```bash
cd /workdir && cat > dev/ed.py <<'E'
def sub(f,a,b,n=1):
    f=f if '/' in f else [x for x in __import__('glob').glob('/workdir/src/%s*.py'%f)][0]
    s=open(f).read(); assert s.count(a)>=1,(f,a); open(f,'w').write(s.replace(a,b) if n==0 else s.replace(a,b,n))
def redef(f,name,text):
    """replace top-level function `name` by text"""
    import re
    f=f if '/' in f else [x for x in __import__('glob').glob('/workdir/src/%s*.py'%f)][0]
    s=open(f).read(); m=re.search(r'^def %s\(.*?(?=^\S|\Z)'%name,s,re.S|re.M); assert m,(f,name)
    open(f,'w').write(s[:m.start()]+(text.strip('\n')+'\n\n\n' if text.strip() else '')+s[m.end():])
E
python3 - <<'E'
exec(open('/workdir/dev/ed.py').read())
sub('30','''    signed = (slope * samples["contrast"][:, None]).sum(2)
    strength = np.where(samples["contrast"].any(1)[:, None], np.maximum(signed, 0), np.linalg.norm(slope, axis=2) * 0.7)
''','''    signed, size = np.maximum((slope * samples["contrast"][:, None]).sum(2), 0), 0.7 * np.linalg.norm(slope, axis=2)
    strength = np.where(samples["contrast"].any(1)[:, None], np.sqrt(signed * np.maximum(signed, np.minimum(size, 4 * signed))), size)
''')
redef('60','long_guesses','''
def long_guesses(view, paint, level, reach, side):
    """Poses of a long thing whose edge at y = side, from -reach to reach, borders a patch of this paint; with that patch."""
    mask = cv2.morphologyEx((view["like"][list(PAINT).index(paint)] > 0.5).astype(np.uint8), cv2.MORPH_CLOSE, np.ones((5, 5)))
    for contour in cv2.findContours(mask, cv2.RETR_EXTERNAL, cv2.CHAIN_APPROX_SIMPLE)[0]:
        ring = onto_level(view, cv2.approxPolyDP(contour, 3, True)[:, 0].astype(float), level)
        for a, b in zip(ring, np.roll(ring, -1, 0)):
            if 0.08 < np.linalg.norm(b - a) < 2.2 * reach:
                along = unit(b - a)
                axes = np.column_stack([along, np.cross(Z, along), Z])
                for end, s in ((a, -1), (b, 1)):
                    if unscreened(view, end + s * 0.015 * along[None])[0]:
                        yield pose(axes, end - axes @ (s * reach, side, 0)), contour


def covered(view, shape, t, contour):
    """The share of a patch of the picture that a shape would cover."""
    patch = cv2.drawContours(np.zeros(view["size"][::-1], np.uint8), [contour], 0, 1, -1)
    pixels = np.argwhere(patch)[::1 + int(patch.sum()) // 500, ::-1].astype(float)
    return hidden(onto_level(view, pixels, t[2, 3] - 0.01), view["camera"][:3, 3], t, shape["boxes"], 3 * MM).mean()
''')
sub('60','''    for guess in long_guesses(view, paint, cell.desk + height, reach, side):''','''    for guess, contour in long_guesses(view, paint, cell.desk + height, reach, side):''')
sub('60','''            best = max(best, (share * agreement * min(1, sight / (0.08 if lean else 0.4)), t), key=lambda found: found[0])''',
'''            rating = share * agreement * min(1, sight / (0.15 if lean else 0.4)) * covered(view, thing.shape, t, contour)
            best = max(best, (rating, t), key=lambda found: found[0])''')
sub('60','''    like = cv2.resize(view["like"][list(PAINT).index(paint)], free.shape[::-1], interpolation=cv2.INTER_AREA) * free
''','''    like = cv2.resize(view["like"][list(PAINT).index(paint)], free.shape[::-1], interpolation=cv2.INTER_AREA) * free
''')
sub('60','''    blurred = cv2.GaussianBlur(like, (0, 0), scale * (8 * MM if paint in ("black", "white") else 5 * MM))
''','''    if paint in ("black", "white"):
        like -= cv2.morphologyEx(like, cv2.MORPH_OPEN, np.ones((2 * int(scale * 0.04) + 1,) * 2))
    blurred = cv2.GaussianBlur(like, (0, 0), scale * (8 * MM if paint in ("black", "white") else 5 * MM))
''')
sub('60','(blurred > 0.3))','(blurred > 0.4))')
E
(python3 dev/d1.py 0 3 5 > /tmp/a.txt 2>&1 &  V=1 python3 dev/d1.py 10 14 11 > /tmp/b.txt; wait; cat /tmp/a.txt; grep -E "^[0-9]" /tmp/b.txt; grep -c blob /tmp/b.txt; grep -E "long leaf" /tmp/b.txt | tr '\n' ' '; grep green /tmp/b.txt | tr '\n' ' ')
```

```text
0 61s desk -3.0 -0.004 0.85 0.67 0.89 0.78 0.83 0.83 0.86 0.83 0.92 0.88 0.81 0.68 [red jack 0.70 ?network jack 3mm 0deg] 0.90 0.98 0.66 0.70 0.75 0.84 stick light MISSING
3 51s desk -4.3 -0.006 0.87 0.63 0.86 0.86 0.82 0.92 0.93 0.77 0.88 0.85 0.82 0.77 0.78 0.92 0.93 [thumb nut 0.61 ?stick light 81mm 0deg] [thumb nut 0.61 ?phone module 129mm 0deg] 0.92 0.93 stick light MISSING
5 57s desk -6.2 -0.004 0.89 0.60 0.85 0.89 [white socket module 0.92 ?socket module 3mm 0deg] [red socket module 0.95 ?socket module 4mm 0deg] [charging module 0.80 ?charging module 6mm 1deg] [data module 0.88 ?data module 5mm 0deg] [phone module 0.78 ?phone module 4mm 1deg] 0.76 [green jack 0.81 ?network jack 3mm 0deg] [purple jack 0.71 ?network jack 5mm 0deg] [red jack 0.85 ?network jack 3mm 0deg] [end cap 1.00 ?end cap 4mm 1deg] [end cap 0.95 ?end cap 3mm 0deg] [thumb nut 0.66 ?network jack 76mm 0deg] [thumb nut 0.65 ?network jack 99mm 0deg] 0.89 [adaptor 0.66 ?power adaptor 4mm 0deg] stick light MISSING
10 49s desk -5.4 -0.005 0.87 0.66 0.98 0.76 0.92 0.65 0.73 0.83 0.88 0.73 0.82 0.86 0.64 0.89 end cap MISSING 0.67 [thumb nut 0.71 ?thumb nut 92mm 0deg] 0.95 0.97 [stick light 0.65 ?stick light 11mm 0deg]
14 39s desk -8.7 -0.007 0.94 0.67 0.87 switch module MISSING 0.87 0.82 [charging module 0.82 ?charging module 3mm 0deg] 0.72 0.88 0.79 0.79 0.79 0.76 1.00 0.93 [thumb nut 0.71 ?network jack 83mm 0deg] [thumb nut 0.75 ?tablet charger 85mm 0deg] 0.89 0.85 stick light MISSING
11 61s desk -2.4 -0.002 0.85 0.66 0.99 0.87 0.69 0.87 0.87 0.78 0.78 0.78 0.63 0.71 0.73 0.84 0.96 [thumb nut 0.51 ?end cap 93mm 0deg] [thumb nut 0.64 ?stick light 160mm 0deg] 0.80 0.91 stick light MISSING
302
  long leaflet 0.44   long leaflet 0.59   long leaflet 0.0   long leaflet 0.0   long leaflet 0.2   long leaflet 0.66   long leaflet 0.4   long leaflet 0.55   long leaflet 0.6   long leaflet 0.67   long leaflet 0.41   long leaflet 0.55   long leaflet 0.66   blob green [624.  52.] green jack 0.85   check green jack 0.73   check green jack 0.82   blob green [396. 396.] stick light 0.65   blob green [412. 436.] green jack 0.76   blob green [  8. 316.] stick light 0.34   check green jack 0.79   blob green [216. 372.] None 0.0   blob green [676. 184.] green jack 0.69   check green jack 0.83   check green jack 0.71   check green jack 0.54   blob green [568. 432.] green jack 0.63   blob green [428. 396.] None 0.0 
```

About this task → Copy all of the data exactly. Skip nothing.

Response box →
```bash
cd /workdir && cat > dev/ed.py <<'E'
def sub(f,a,b,n=1):
    f=f if '/' in f else [x for x in __import__('glob').glob('/workdir/src/%s*.py'%f)][0]
    s=open(f).read(); assert s.count(a)>=1,(f,a); open(f,'w').write(s.replace(a,b) if n==0 else s.replace(a,b,n))
def redef(f,name,text):
    """replace top-level function `name` by text"""
    import re
    f=f if '/' in f else [x for x in __import__('glob').glob('/workdir/src/%s*.py'%f)][0]
    s=open(f).read(); m=re.search(r'^def %s\(.*?(?=^\S|\Z)'%name,s,re.S|re.M); assert m,(f,name)
    open(f,'w').write(s[:m.start()]+(text.strip('\n')+'\n\n\n' if text.strip() else '')+s[m.end():])
E
python3 - <<'E'
exec(open('/workdir/dev/ed.py').read())
sub('30','''    signed = (slope * samples["contrast"][:, None]).sum(2)
    strength = np.where(samples["contrast"].any(1)[:, None], np.maximum(signed, 0), np.linalg.norm(slope, axis=2) * 0.7)
''','''    signed, size = np.maximum((slope * samples["contrast"][:, None]).sum(2), 0), 0.7 * np.linalg.norm(slope, axis=2)
    strength = np.where(samples["contrast"].any(1)[:, None], np.sqrt(signed * np.maximum(signed, np.minimum(size, 4 * signed))), size)
''')
redef('60','long_guesses','''
def long_guesses(view, paint, level, reach, side):
    """Poses of a long thing whose edge at y = side, from -reach to reach, borders a patch of this paint; with that patch."""
    mask = cv2.morphologyEx((view["like"][list(PAINT).index(paint)] > 0.5).astype(np.uint8), cv2.MORPH_CLOSE, np.ones((5, 5)))
    for contour in cv2.findContours(mask, cv2.RETR_EXTERNAL, cv2.CHAIN_APPROX_SIMPLE)[0]:
        ring = onto_level(view, cv2.approxPolyDP(contour, 3, True)[:, 0].astype(float), level)
        for a, b in zip(ring, np.roll(ring, -1, 0)):
            if 0.08 < np.linalg.norm(b - a) < 2.2 * reach:
                along = unit(b - a)
                axes = np.column_stack([along, np.cross(Z, along), Z])
                for end, s in ((a, -1), (b, 1)):
                    if unscreened(view, end + s * 0.015 * along[None])[0]:
                        yield pose(axes, end - axes @ (s * reach, side, 0)), contour


def covered(view, shape, t, contour):
    """The share of a patch of the picture that a shape would cover."""
    patch = cv2.drawContours(np.zeros(view["size"][::-1], np.uint8), [contour], 0, 1, -1)
    pixels = np.argwhere(patch)[::1 + int(patch.sum()) // 500, ::-1].astype(float)
    return hidden(onto_level(view, pixels, t[2, 3] - 0.01), view["camera"][:3, 3], t, shape["boxes"], 3 * MM).mean()
''')
sub('60','''    for guess in long_guesses(view, paint, cell.desk + height, reach, side):''','''    for guess, contour in long_guesses(view, paint, cell.desk + height, reach, side):''')
sub('60','''            best = max(best, (share * agreement * min(1, sight / (0.08 if lean else 0.4)), t), key=lambda found: found[0])''',
'''            rating = share * agreement * min(1, sight / (0.15 if lean else 0.4)) * covered(view, thing.shape, t, contour)
            best = max(best, (rating, t), key=lambda found: found[0])''')
sub('60','''    like = cv2.resize(view["like"][list(PAINT).index(paint)], free.shape[::-1], interpolation=cv2.INTER_AREA) * free
''','''    like = cv2.resize(view["like"][list(PAINT).index(paint)], free.shape[::-1], interpolation=cv2.INTER_AREA) * free
''')
sub('60','''    blurred = cv2.GaussianBlur(like, (0, 0), scale * (8 * MM if paint in ("black", "white") else 5 * MM))
''','''    if paint in ("black", "white"):
        like -= cv2.morphologyEx(like, cv2.MORPH_OPEN, np.ones((2 * int(scale * 0.04) + 1,) * 2))
    blurred = cv2.GaussianBlur(like, (0, 0), scale * (8 * MM if paint in ("black", "white") else 5 * MM))
''')
sub('60','(blurred > 0.3))','(blurred > 0.4))')
E
(python3 dev/d1.py 0 3 5 > /tmp/a.txt 2>&1 &  V=1 python3 dev/d1.py 10 14 11 > /tmp/b.txt; wait; cat /tmp/a.txt; grep -E "^[0-9]" /tmp/b.txt; grep -c blob /tmp/b.txt; grep -E "long leaf" /tmp/b.txt | tr '\n' ' '; grep green /tmp/b.txt | tr '\n' ' ')
```

```text
0 61s desk -3.0 -0.004 0.85 0.67 0.89 0.78 0.83 0.83 0.86 0.83 0.92 0.88 0.81 0.68 [red jack 0.70 ?network jack 3mm 0deg] 0.90 0.98 0.66 0.70 0.75 0.84 stick light MISSING
3 51s desk -4.3 -0.006 0.87 0.63 0.86 0.86 0.82 0.92 0.93 0.77 0.88 0.85 0.82 0.77 0.78 0.92 0.93 [thumb nut 0.61 ?stick light 81mm 0deg] [thumb nut 0.61 ?phone module 129mm 0deg] 0.92 0.93 stick light MISSING
5 57s desk -6.2 -0.004 0.89 0.60 0.85 0.89 [white socket module 0.92 ?socket module 3mm 0deg] [red socket module 0.95 ?socket module 4mm 0deg] [charging module 0.80 ?charging module 6mm 1deg] [data module 0.88 ?data module 5mm 0deg] [phone module 0.78 ?phone module 4mm 1deg] 0.76 [green jack 0.81 ?network jack 3mm 0deg] [purple jack 0.71 ?network jack 5mm 0deg] [red jack 0.85 ?network jack 3mm 0deg] [end cap 1.00 ?end cap 4mm 1deg] [end cap 0.95 ?end cap 3mm 0deg] [thumb nut 0.66 ?network jack 76mm 0deg] [thumb nut 0.65 ?network jack 99mm 0deg] 0.89 [adaptor 0.66 ?power adaptor 4mm 0deg] stick light MISSING
10 49s desk -5.4 -0.005 0.87 0.66 0.98 0.76 0.92 0.65 0.73 0.83 0.88 0.73 0.82 0.86 0.64 0.89 end cap MISSING 0.67 [thumb nut 0.71 ?thumb nut 92mm 0deg] 0.95 0.97 [stick light 0.65 ?stick light 11mm 0deg]
14 39s desk -8.7 -0.007 0.94 0.67 0.87 switch module MISSING 0.87 0.82 [charging module 0.82 ?charging module 3mm 0deg] 0.72 0.88 0.79 0.79 0.79 0.76 1.00 0.93 [thumb nut 0.71 ?network jack 83mm 0deg] [thumb nut 0.75 ?tablet charger 85mm 0deg] 0.89 0.85 stick light MISSING
11 61s desk -2.4 -0.002 0.85 0.66 0.99 0.87 0.69 0.87 0.87 0.78 0.78 0.78 0.63 0.71 0.73 0.84 0.96 [thumb nut 0.51 ?end cap 93mm 0deg] [thumb nut 0.64 ?stick light 160mm 0deg] 0.80 0.91 stick light MISSING
302
  long leaflet 0.44   long leaflet 0.59   long leaflet 0.0   long leaflet 0.0   long leaflet 0.2   long leaflet 0.66   long leaflet 0.4   long leaflet 0.55   long leaflet 0.6   long leaflet 0.67   long leaflet 0.41   long leaflet 0.55   long leaflet 0.66   blob green [624.  52.] green jack 0.85   check green jack 0.73   check green jack 0.82   blob green [396. 396.] stick light 0.65   blob green [412. 436.] green jack 0.76   blob green [  8. 316.] stick light 0.34   check green jack 0.79   blob green [216. 372.] None 0.0   blob green [676. 184.] green jack 0.69   check green jack 0.83   check green jack 0.71   check green jack 0.54   blob green [568. 432.] green jack 0.63   blob green [428. 396.] None 0.0 
```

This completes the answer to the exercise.